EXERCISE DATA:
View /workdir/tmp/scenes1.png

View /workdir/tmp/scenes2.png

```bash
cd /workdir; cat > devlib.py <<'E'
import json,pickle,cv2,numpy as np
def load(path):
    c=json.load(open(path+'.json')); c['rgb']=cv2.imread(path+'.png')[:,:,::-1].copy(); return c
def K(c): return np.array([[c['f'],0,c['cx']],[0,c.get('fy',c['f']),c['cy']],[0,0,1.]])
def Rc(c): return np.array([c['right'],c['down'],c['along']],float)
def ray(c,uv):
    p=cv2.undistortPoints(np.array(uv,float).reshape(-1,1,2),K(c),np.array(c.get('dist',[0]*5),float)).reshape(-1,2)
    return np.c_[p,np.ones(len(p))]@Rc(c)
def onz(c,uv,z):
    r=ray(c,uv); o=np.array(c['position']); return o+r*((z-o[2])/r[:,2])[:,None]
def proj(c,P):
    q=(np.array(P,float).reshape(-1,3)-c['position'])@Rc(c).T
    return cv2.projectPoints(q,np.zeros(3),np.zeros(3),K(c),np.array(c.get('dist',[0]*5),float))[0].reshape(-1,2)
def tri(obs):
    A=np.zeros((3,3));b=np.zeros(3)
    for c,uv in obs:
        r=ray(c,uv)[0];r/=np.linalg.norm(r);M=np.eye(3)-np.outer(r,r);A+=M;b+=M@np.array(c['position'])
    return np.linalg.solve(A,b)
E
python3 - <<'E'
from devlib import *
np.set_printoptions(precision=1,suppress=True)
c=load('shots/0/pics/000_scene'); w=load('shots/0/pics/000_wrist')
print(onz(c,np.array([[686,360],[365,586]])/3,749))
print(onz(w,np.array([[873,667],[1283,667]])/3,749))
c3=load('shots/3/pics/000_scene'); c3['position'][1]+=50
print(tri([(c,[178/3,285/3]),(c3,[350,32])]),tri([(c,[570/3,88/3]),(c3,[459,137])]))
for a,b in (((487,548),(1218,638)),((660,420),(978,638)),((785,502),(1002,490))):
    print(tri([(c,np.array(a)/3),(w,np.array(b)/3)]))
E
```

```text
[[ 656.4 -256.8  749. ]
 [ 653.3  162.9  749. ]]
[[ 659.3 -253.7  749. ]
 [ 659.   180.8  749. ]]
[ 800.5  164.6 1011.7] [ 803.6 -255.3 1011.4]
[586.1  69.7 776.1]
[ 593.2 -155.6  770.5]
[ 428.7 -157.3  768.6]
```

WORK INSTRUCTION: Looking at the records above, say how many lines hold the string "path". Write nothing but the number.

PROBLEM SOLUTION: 2